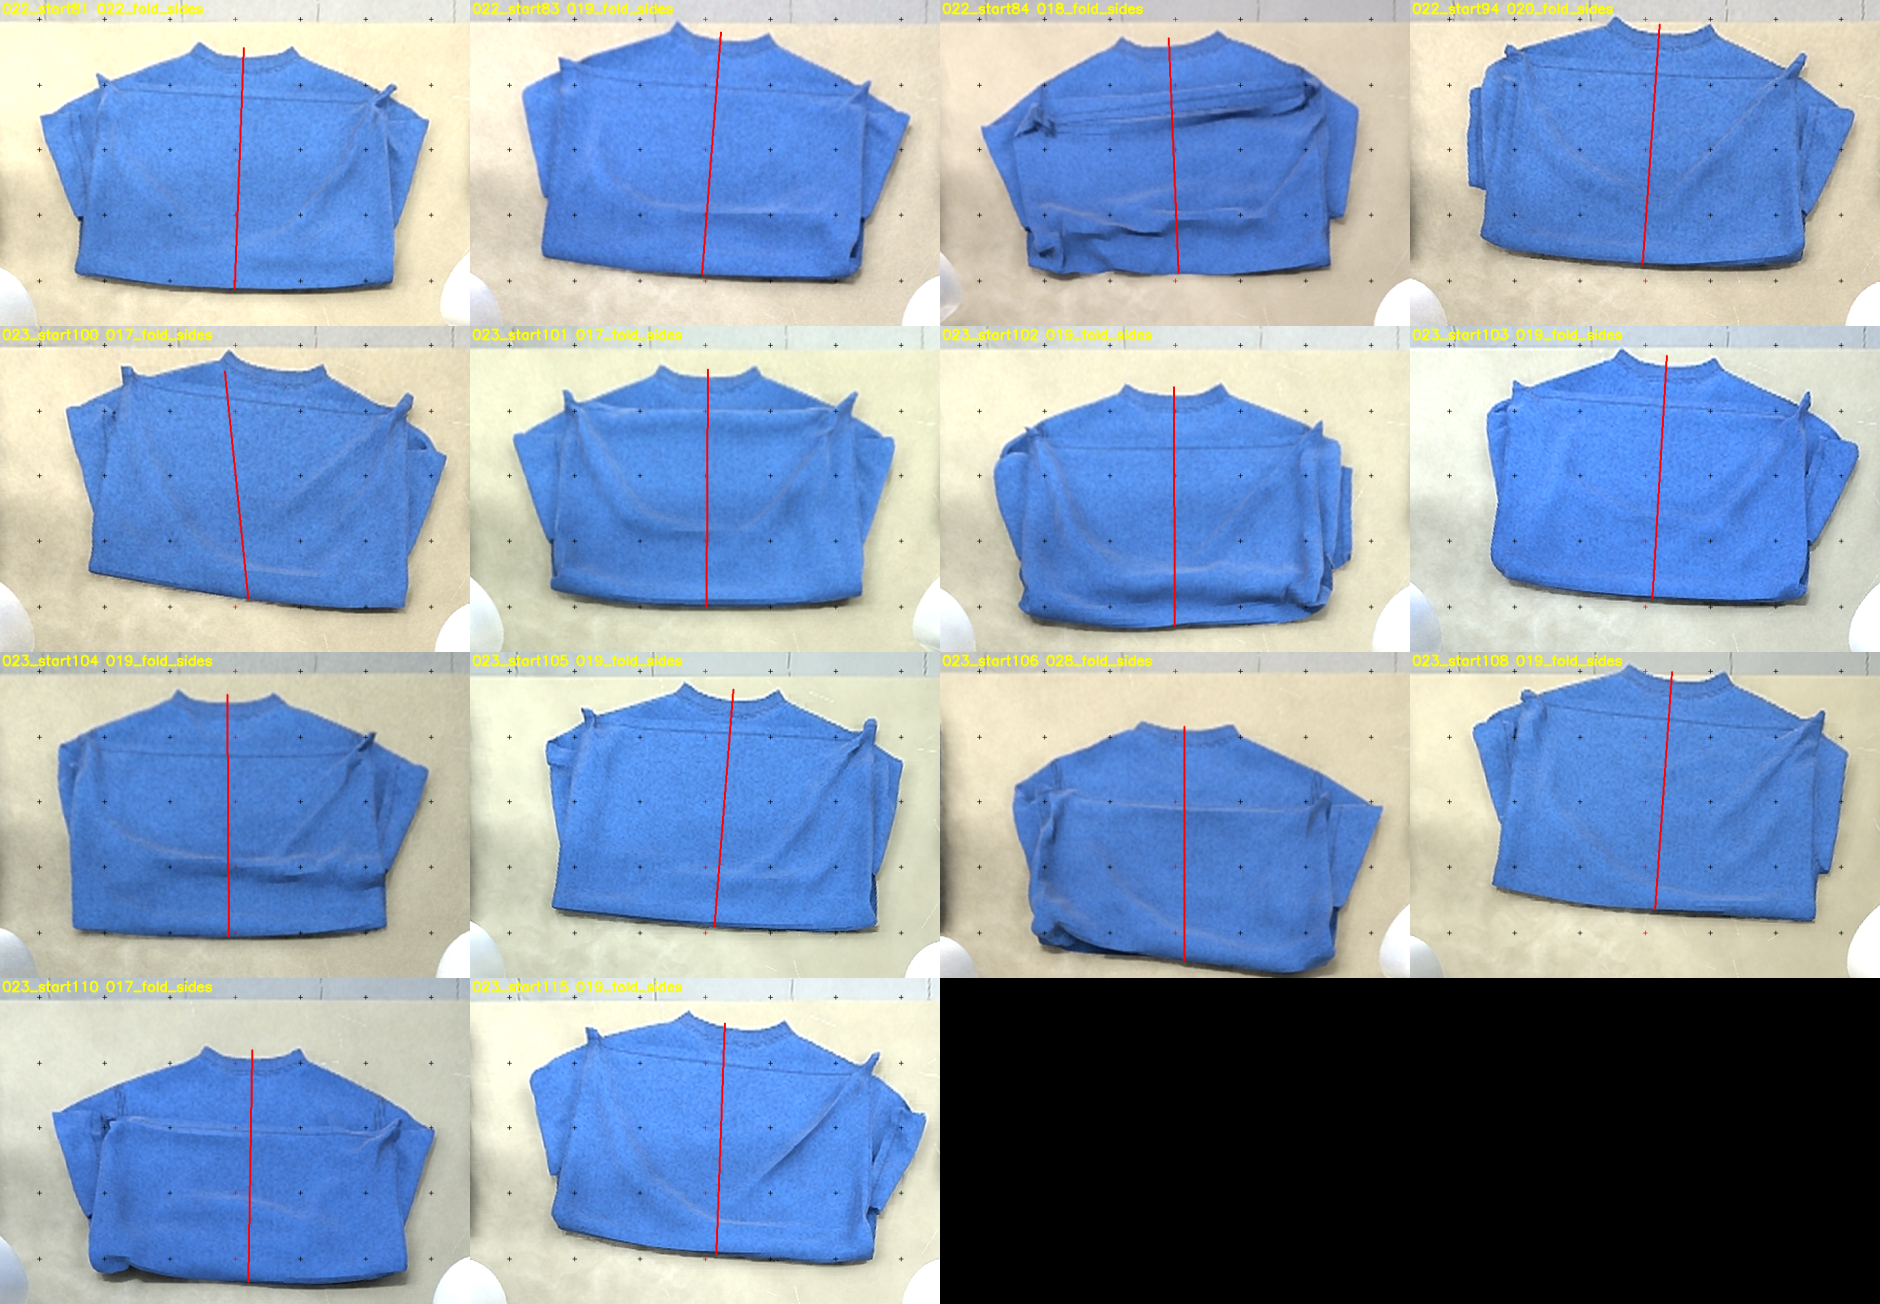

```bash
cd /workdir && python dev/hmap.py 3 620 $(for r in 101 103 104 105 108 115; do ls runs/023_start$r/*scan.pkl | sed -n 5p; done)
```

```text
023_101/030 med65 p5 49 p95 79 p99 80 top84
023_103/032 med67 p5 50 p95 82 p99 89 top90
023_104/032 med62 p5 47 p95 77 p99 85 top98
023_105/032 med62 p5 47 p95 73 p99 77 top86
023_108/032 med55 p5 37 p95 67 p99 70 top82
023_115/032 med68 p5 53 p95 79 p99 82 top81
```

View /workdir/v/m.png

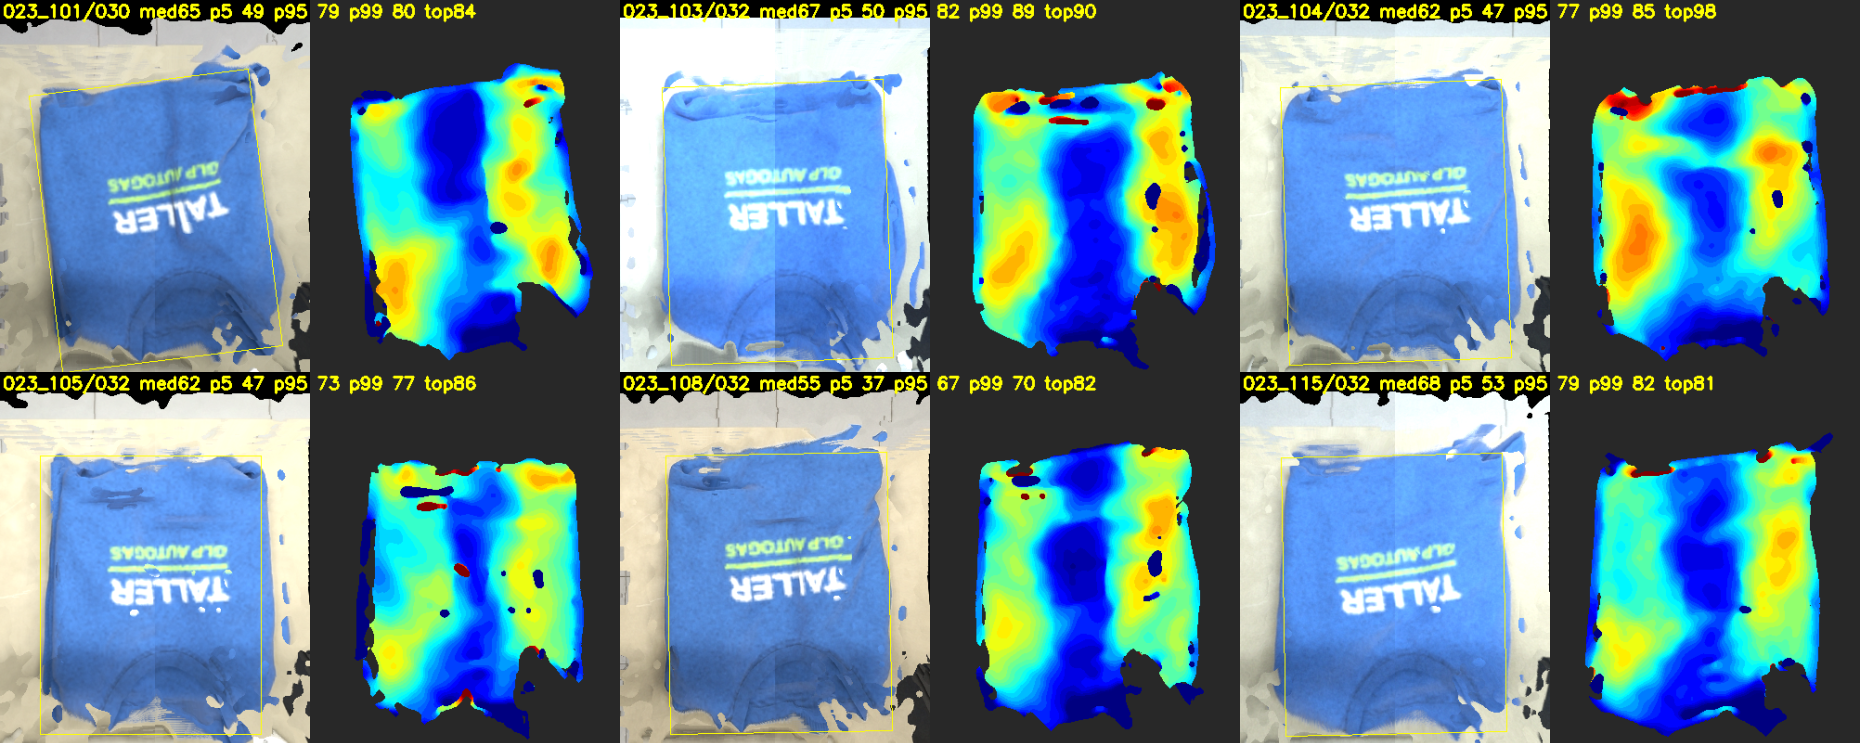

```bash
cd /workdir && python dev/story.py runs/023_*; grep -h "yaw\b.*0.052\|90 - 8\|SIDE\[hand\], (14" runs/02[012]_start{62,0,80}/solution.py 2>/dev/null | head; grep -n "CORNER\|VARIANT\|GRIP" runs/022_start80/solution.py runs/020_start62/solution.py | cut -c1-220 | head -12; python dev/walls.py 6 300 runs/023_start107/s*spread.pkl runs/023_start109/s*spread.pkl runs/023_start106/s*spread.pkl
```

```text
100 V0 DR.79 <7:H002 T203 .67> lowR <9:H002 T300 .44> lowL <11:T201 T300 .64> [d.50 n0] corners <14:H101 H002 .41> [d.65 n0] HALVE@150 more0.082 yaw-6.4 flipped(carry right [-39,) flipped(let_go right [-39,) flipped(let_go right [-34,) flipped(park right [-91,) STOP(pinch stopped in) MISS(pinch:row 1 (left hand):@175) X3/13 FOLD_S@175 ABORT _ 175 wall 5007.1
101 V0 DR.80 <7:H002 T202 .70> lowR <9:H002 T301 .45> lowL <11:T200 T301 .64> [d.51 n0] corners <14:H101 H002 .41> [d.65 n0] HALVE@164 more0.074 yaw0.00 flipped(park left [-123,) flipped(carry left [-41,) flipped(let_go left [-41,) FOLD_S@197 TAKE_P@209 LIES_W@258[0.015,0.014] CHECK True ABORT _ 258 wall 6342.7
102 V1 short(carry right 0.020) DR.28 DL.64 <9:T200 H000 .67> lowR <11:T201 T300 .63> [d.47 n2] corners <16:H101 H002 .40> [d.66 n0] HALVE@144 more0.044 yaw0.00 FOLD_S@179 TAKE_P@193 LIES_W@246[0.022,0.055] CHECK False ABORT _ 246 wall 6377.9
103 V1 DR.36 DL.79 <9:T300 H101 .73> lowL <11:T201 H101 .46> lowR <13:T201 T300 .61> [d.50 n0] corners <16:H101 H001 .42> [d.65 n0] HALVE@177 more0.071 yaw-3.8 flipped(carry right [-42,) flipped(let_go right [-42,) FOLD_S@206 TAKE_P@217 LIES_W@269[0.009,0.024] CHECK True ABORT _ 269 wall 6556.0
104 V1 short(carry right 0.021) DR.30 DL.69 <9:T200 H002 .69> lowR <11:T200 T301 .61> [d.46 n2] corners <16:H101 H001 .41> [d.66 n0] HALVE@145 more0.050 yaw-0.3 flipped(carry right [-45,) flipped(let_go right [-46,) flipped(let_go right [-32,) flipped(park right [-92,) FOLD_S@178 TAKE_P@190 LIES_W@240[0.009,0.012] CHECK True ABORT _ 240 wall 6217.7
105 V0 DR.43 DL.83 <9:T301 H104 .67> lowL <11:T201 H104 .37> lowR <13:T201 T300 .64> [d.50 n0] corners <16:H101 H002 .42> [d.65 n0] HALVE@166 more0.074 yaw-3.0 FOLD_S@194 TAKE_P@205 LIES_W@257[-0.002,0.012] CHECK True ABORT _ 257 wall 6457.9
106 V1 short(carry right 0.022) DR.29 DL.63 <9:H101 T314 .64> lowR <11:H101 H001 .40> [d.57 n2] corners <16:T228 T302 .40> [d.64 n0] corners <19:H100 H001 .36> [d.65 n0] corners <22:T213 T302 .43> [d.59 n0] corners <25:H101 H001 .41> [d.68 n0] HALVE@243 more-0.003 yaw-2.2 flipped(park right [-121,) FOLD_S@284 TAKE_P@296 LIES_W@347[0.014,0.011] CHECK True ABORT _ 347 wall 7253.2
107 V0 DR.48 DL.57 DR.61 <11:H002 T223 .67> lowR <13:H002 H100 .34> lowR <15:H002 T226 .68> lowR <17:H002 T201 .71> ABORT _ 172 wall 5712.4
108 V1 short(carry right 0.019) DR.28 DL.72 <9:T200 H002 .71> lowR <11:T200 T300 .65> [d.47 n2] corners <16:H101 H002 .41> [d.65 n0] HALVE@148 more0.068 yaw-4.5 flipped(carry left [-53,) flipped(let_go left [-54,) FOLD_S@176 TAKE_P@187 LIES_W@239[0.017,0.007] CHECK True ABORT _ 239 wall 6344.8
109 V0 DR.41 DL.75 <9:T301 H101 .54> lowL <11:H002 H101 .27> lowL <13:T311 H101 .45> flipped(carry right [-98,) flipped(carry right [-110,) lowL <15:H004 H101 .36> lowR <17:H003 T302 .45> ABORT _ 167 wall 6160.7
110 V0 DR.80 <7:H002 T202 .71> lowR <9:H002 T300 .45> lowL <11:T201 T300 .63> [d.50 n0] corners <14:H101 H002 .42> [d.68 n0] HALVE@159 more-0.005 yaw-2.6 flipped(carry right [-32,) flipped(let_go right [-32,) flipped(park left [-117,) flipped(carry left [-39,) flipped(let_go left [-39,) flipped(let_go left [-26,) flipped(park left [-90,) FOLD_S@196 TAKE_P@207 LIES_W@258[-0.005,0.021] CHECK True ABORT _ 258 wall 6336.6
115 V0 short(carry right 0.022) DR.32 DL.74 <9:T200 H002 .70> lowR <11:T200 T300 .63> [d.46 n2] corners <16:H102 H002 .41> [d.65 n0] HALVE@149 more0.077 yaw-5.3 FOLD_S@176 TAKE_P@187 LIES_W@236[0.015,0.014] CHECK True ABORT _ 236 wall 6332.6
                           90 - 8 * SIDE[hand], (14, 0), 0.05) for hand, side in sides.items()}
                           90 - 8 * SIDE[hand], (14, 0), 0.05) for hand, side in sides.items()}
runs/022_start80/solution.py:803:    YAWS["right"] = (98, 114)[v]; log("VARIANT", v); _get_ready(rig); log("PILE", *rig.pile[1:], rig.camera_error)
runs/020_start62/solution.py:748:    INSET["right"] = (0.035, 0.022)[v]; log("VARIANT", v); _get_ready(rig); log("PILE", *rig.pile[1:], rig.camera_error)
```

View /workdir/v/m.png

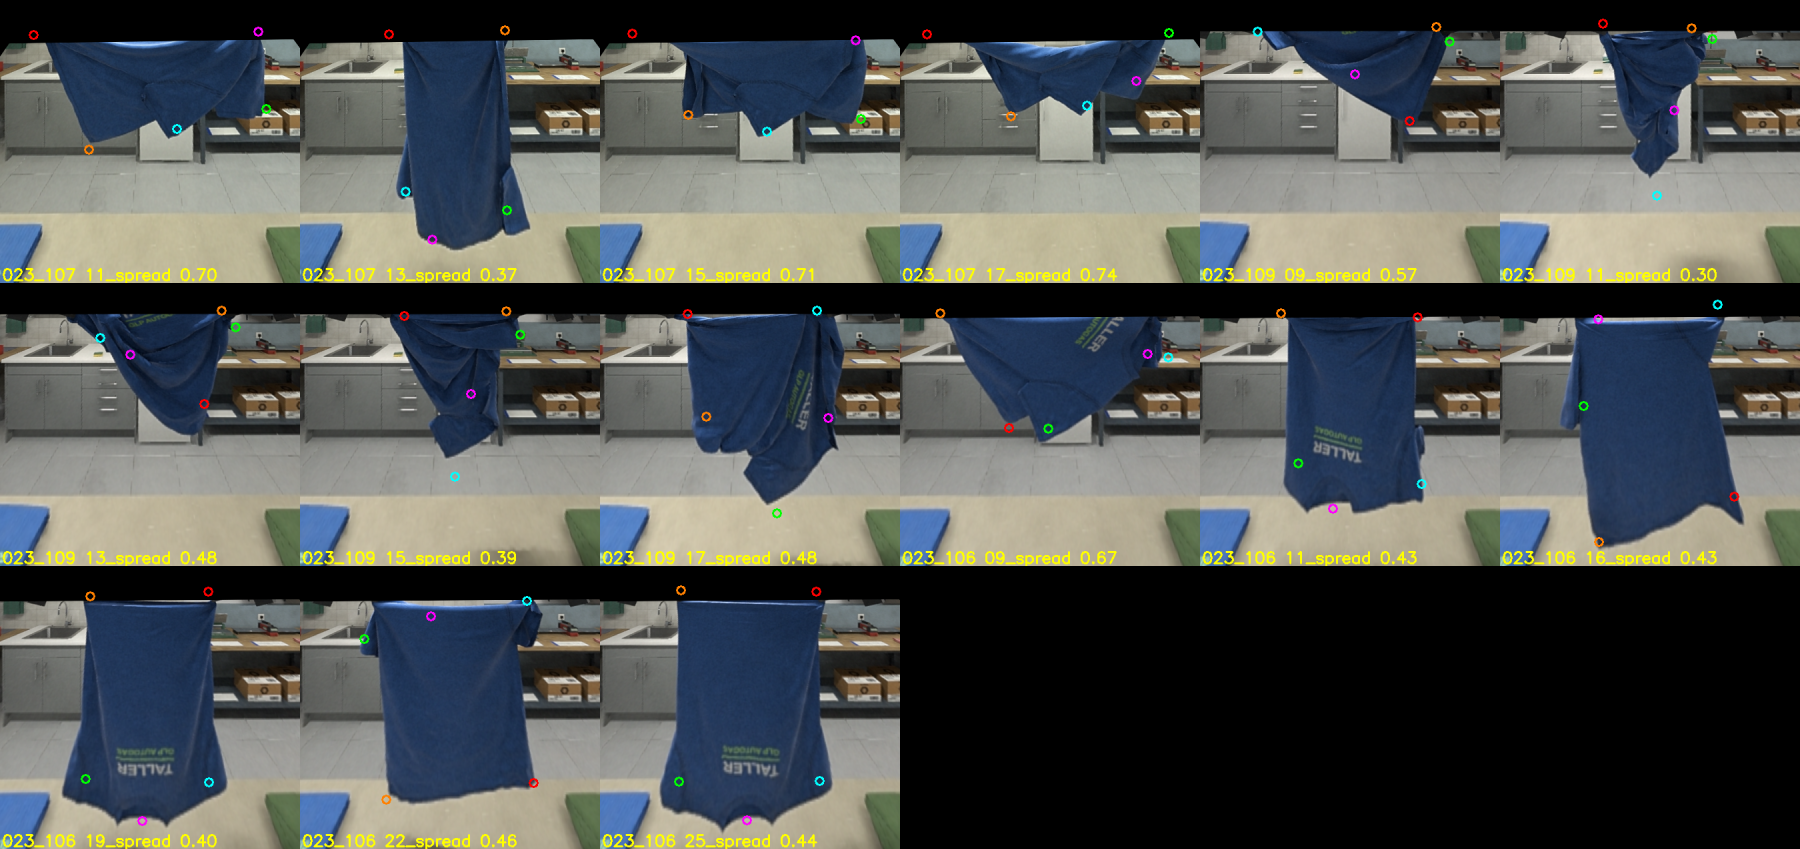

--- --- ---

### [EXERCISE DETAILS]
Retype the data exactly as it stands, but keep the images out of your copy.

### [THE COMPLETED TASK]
```bash
cd /workdir && python dev/hmap.py 3 620 $(for r in 101 103 104 105 108 115; do ls runs/023_start$r/*scan.pkl | sed -n 5p; done)
```

```text
023_101/030 med65 p5 49 p95 79 p99 80 top84
023_103/032 med67 p5 50 p95 82 p99 89 top90
023_104/032 med62 p5 47 p95 77 p99 85 top98
023_105/032 med62 p5 47 p95 73 p99 77 top86
023_108/032 med55 p5 37 p95 67 p99 70 top82
023_115/032 med68 p5 53 p95 79 p99 82 top81
```

View /workdir/v/m.png


```bash
cd /workdir && python dev/story.py runs/023_*; grep -h "yaw\b.*0.052\|90 - 8\|SIDE\[hand\], (14" runs/02[012]_start{62,0,80}/solution.py 2>/dev/null | head; grep -n "CORNER\|VARIANT\|GRIP" runs/022_start80/solution.py runs/020_start62/solution.py | cut -c1-220 | head -12; python dev/walls.py 6 300 runs/023_start107/s*spread.pkl runs/023_start109/s*spread.pkl runs/023_start106/s*spread.pkl
```

```text
100 V0 DR.79 <7:H002 T203 .67> lowR <9:H002 T300 .44> lowL <11:T201 T300 .64> [d.50 n0] corners <14:H101 H002 .41> [d.65 n0] HALVE@150 more0.082 yaw-6.4 flipped(carry right [-39,) flipped(let_go right [-39,) flipped(let_go right [-34,) flipped(park right [-91,) STOP(pinch stopped in) MISS(pinch:row 1 (left hand):@175) X3/13 FOLD_S@175 ABORT _ 175 wall 5007.1
101 V0 DR.80 <7:H002 T202 .70> lowR <9:H002 T301 .45> lowL <11:T200 T301 .64> [d.51 n0] corners <14:H101 H002 .41> [d.65 n0] HALVE@164 more0.074 yaw0.00 flipped(park left [-123,) flipped(carry left [-41,) flipped(let_go left [-41,) FOLD_S@197 TAKE_P@209 LIES_W@258[0.015,0.014] CHECK True ABORT _ 258 wall 6342.7
102 V1 short(carry right 0.020) DR.28 DL.64 <9:T200 H000 .67> lowR <11:T201 T300 .63> [d.47 n2] corners <16:H101 H002 .40> [d.66 n0] HALVE@144 more0.044 yaw0.00 FOLD_S@179 TAKE_P@193 LIES_W@246[0.022,0.055] CHECK False ABORT _ 246 wall 6377.9
103 V1 DR.36 DL.79 <9:T300 H101 .73> lowL <11:T201 H101 .46> lowR <13:T201 T300 .61> [d.50 n0] corners <16:H101 H001 .42> [d.65 n0] HALVE@177 more0.071 yaw-3.8 flipped(carry right [-42,) flipped(let_go right [-42,) FOLD_S@206 TAKE_P@217 LIES_W@269[0.009,0.024] CHECK True ABORT _ 269 wall 6556.0
104 V1 short(carry right 0.021) DR.30 DL.69 <9:T200 H002 .69> lowR <11:T200 T301 .61> [d.46 n2] corners <16:H101 H001 .41> [d.66 n0] HALVE@145 more0.050 yaw-0.3 flipped(carry right [-45,) flipped(let_go right [-46,) flipped(let_go right [-32,) flipped(park right [-92,) FOLD_S@178 TAKE_P@190 LIES_W@240[0.009,0.012] CHECK True ABORT _ 240 wall 6217.7
105 V0 DR.43 DL.83 <9:T301 H104 .67> lowL <11:T201 H104 .37> lowR <13:T201 T300 .64> [d.50 n0] corners <16:H101 H002 .42> [d.65 n0] HALVE@166 more0.074 yaw-3.0 FOLD_S@194 TAKE_P@205 LIES_W@257[-0.002,0.012] CHECK True ABORT _ 257 wall 6457.9
106 V1 short(carry right 0.022) DR.29 DL.63 <9:H101 T314 .64> lowR <11:H101 H001 .40> [d.57 n2] corners <16:T228 T302 .40> [d.64 n0] corners <19:H100 H001 .36> [d.65 n0] corners <22:T213 T302 .43> [d.59 n0] corners <25:H101 H001 .41> [d.68 n0] HALVE@243 more-0.003 yaw-2.2 flipped(park right [-121,) FOLD_S@284 TAKE_P@296 LIES_W@347[0.014,0.011] CHECK True ABORT _ 347 wall 7253.2
107 V0 DR.48 DL.57 DR.61 <11:H002 T223 .67> lowR <13:H002 H100 .34> lowR <15:H002 T226 .68> lowR <17:H002 T201 .71> ABORT _ 172 wall 5712.4
108 V1 short(carry right 0.019) DR.28 DL.72 <9:T200 H002 .71> lowR <11:T200 T300 .65> [d.47 n2] corners <16:H101 H002 .41> [d.65 n0] HALVE@148 more0.068 yaw-4.5 flipped(carry left [-53,) flipped(let_go left [-54,) FOLD_S@176 TAKE_P@187 LIES_W@239[0.017,0.007] CHECK True ABORT _ 239 wall 6344.8
109 V0 DR.41 DL.75 <9:T301 H101 .54> lowL <11:H002 H101 .27> lowL <13:T311 H101 .45> flipped(carry right [-98,) flipped(carry right [-110,) lowL <15:H004 H101 .36> lowR <17:H003 T302 .45> ABORT _ 167 wall 6160.7
110 V0 DR.80 <7:H002 T202 .71> lowR <9:H002 T300 .45> lowL <11:T201 T300 .63> [d.50 n0] corners <14:H101 H002 .42> [d.68 n0] HALVE@159 more-0.005 yaw-2.6 flipped(carry right [-32,) flipped(let_go right [-32,) flipped(park left [-117,) flipped(carry left [-39,) flipped(let_go left [-39,) flipped(let_go left [-26,) flipped(park left [-90,) FOLD_S@196 TAKE_P@207 LIES_W@258[-0.005,0.021] CHECK True ABORT _ 258 wall 6336.6
115 V0 short(carry right 0.022) DR.32 DL.74 <9:T200 H002 .70> lowR <11:T200 T300 .63> [d.46 n2] corners <16:H102 H002 .41> [d.65 n0] HALVE@149 more0.077 yaw-5.3 FOLD_S@176 TAKE_P@187 LIES_W@236[0.015,0.014] CHECK True ABORT _ 236 wall 6332.6
                           90 - 8 * SIDE[hand], (14, 0), 0.05) for hand, side in sides.items()}
                           90 - 8 * SIDE[hand], (14, 0), 0.05) for hand, side in sides.items()}
runs/022_start80/solution.py:803:    YAWS["right"] = (98, 114)[v]; log("VARIANT", v); _get_ready(rig); log("PILE", *rig.pile[1:], rig.camera_error)
runs/020_start62/solution.py:748:    INSET["right"] = (0.035, 0.022)[v]; log("VARIANT", v); _get_ready(rig); log("PILE", *rig.pile[1:], rig.camera_error)
```

View /workdir/v/m.png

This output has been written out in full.